The case I would make is that when using child tables you inner join and if the join is not made the heading consists of zero entries, not a tuple containing nulls. This would tend to be fast in most RDBMS implementations.
This blog entry is old, but it makes me shake my head.
1. K.I.S.S. In the child table approach you end up having having to create an OUTER join and end up with NULLs anyway–unless you want to do an inner join and lose out on the historical data.
There is no normalization gain and it creates more headaches. Also, while there are good exceptions, creating a one-to-one table should be considered a mistake unless shown otherwise.
For your example, creating a delivery-type domain table that defines:
-Historical Unknown (set as default, if you wish)
-Express
-Standard
accomplishes all that’s needed without the ambiguity or confusion.
2. Many people have said this and it needs to be restated: Relational data is NOT OO. Don’t approach data refactoring the same way!
You don’t want it simple if it is also not right. Deceitful simplicity is its own kind of stupidity.
I do think it is more acceptable for the projection to generate NULL values than to retain NULL in the tables.
However the biggest mistake I think you’ve made is the idea that you have historic data when you don’t. You would obviously want an Inner Join in the example above because you want to exclude deliveries for which the delivery option was not recorded.
My reading of your comment (and apologies if this is wrong) is that you regard “Unknown” to be some kind of fact or value that can be asserted.
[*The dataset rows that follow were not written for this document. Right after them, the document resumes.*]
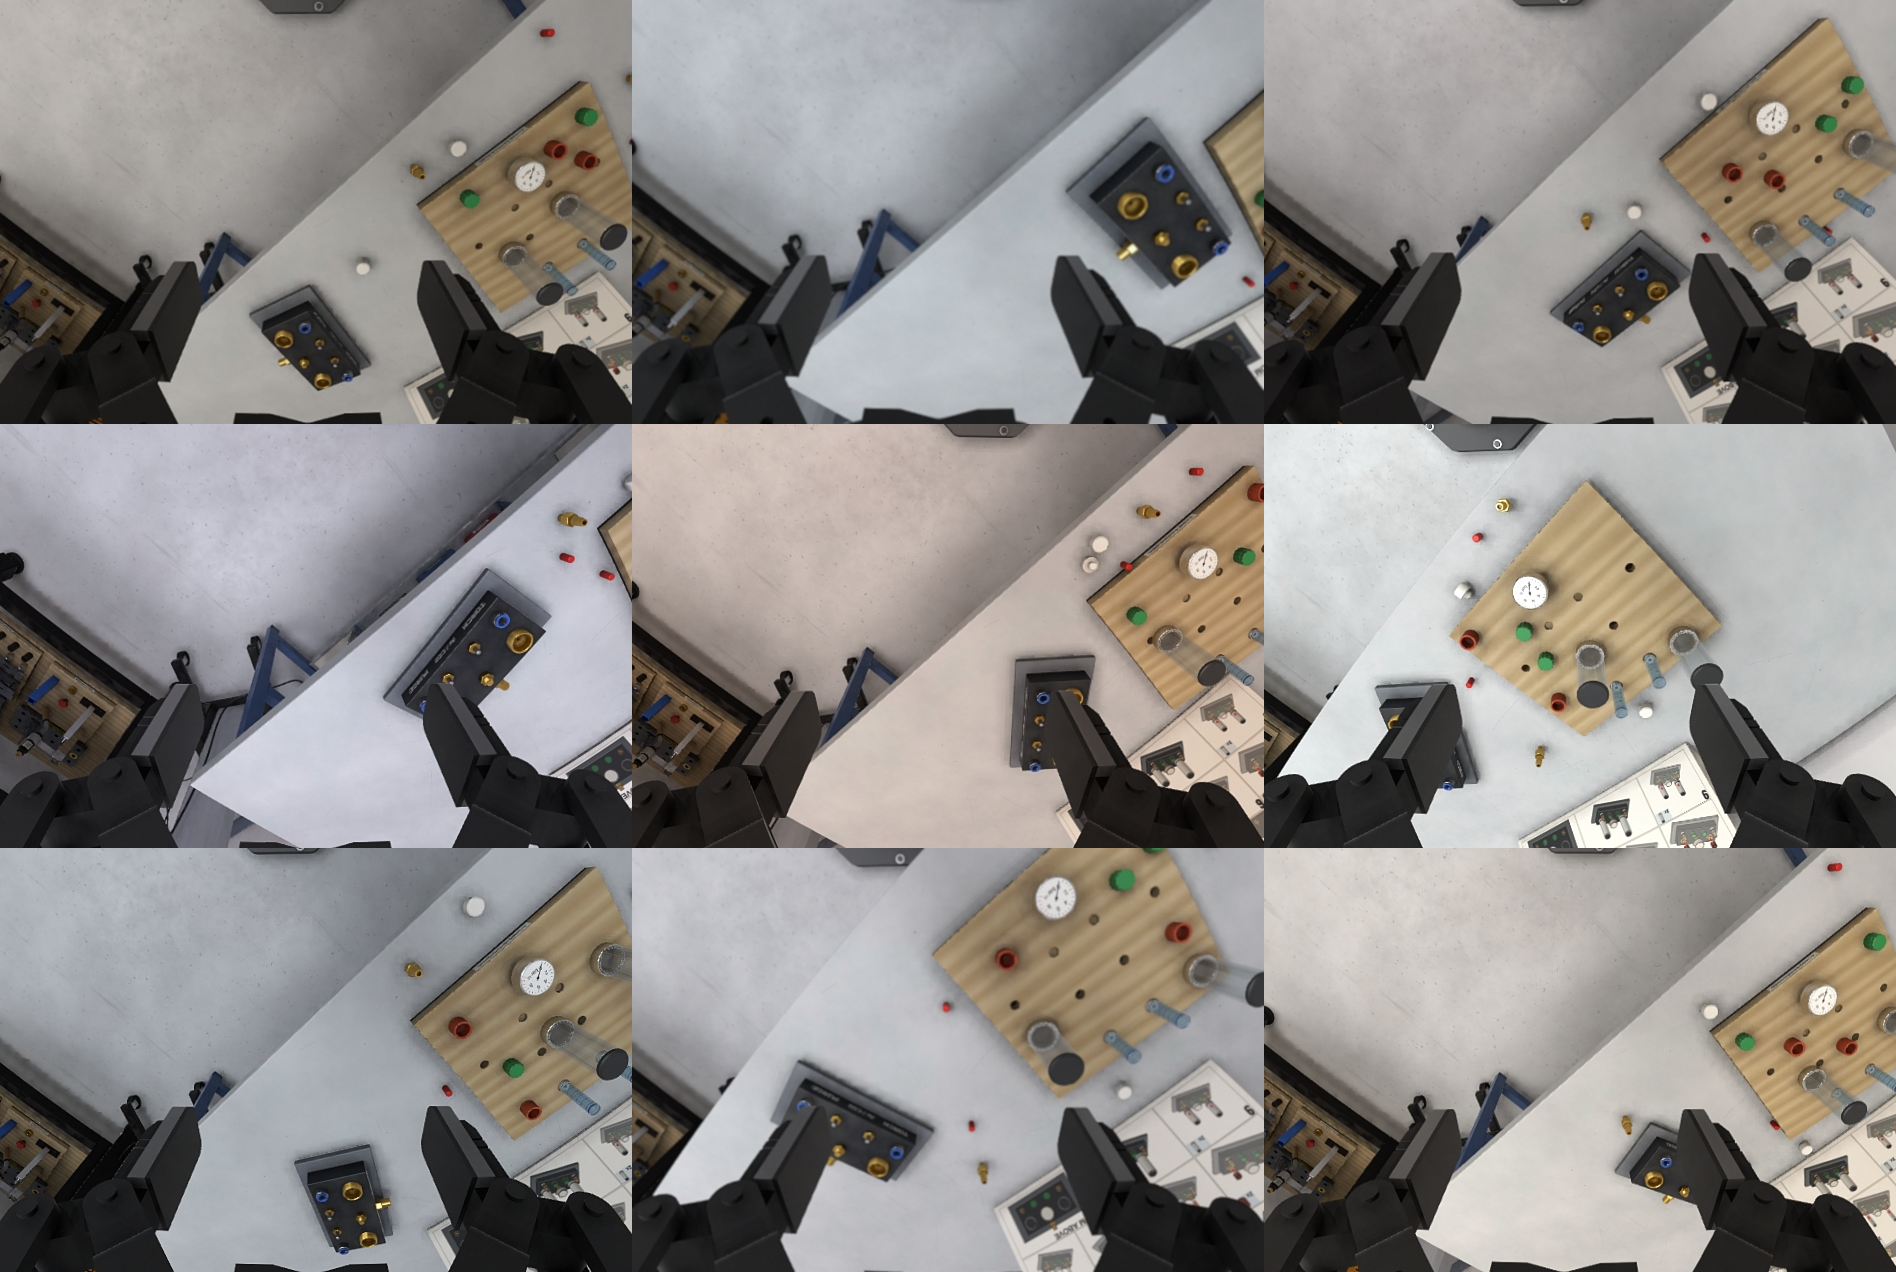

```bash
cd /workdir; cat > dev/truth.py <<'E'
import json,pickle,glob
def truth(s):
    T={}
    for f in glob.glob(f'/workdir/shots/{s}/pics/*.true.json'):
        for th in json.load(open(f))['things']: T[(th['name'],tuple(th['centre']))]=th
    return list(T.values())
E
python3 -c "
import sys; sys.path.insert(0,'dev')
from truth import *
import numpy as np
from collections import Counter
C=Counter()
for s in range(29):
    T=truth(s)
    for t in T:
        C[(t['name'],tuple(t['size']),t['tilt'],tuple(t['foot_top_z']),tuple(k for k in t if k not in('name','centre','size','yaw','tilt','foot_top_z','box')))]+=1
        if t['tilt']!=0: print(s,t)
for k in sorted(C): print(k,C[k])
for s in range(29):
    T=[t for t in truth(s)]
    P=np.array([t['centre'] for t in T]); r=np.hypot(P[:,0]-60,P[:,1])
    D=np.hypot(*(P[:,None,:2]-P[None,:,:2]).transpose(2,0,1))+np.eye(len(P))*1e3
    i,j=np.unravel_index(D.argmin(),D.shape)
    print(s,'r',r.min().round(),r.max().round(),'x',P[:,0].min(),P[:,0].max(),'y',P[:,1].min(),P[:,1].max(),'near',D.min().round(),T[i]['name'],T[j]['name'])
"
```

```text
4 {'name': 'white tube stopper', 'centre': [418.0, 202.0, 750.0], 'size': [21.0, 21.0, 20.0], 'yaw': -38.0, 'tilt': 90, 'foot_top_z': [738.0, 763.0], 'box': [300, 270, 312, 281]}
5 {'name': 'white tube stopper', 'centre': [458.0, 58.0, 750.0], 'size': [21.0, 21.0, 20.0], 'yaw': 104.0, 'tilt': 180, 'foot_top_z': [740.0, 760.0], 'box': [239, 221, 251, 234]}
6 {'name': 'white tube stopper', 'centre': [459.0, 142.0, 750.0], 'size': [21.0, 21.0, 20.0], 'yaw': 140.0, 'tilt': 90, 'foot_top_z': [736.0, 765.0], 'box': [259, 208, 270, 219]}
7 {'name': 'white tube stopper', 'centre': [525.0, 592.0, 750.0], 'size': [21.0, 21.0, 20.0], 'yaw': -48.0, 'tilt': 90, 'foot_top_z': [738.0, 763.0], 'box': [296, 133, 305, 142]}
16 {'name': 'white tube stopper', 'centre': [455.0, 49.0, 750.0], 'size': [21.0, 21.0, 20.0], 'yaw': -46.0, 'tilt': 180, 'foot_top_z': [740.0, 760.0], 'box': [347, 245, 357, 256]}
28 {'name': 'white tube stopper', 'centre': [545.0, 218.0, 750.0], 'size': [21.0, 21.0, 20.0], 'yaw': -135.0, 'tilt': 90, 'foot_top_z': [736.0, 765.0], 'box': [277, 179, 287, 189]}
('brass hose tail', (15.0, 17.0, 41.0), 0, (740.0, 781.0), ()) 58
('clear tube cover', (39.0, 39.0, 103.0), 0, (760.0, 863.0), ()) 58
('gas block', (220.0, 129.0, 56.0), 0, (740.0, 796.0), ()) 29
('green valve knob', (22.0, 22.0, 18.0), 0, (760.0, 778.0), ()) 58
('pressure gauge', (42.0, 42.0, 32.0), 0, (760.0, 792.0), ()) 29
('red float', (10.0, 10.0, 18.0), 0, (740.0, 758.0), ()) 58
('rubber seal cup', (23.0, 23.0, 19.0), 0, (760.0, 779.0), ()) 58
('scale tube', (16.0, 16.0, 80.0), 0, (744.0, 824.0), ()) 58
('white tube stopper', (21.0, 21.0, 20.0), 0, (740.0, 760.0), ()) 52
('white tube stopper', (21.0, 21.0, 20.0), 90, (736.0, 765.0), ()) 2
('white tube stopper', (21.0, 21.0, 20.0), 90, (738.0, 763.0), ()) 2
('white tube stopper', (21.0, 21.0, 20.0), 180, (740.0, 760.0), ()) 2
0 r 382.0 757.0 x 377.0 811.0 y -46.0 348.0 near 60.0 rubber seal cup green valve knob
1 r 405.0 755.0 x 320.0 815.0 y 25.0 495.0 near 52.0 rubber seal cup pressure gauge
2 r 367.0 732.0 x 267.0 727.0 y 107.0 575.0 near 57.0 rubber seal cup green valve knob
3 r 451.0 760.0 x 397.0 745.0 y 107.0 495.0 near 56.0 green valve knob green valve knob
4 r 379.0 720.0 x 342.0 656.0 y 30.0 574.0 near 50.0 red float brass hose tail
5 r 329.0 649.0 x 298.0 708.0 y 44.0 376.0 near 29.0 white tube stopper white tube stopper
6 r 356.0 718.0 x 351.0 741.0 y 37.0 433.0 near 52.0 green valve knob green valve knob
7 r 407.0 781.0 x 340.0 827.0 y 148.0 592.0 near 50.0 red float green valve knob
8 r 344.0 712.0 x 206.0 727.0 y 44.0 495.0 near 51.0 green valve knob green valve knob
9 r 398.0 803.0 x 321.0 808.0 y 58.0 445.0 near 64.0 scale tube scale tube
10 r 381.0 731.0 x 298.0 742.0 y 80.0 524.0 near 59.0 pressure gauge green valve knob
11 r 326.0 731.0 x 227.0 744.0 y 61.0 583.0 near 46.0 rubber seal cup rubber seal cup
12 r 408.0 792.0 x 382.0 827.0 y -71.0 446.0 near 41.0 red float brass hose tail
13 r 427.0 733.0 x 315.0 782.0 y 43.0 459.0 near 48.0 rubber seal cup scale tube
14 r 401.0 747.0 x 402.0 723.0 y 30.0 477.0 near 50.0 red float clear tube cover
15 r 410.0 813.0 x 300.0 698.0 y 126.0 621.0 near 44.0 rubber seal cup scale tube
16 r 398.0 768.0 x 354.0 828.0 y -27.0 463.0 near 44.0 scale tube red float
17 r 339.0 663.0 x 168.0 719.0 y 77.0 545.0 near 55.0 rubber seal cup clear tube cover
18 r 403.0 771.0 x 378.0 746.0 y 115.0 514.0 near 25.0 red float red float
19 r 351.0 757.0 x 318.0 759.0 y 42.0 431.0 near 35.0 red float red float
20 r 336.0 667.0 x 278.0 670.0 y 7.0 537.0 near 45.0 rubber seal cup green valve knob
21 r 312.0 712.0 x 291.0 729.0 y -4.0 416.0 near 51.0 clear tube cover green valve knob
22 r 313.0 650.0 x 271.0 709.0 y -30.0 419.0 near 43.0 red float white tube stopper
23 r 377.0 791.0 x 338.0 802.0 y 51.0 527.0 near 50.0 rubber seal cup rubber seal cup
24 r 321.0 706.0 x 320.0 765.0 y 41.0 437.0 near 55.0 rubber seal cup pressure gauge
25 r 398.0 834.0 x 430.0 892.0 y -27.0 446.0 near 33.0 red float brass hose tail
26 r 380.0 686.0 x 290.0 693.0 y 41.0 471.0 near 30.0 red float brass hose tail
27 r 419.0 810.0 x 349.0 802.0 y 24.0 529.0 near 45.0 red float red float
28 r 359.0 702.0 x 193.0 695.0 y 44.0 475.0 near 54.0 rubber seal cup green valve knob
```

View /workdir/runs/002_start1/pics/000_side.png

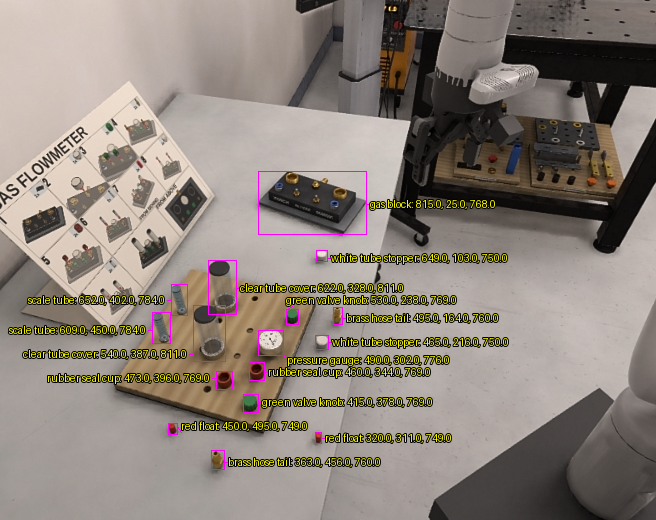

This is clearly paradoxical, unless you are a fan of the Rumsfeldian “Known Unknowns”, Unknown means that you do not know which of the options was chosen or indeed, more severely, whether the option was relevant to the order (maybe we were using our own delivery fleet at the time of that order).
Allowing “Unknown” as a relational data variable seems to be to inject vast quantities of “ambiguity or confusion” into the schema for little gain. Giving it a default value instead is just putting lipstick on the pig.
I am not sure what you mean by “normalization gain” clearly the child table would be of higher normal form than adding another data column would be. My observed experience is that having the historical data present also skews histogram and index generation and causes query plan pain in a way that child tables don’t. However this is entirely based on instinct and experience. In real life I would be willing to experiment with different solutions if performance was critical and denormalise if necessary.
Let’s take a step back: By “child” table, do you mean the DELIVERYTYPE domain table? Or do
you mean an ORDER_DELIVERYTYPE join table?
Maybe I’ve just been caught up in terminology…
If you mean DELIVERYTYPE, then we’re mostly in full agreement and I owe you an apology (but do DB developers that bad really exist?) If it’s the latter, then I just don’t see it. What normalization rule would apply? Presumably a semantic relationship of some kind?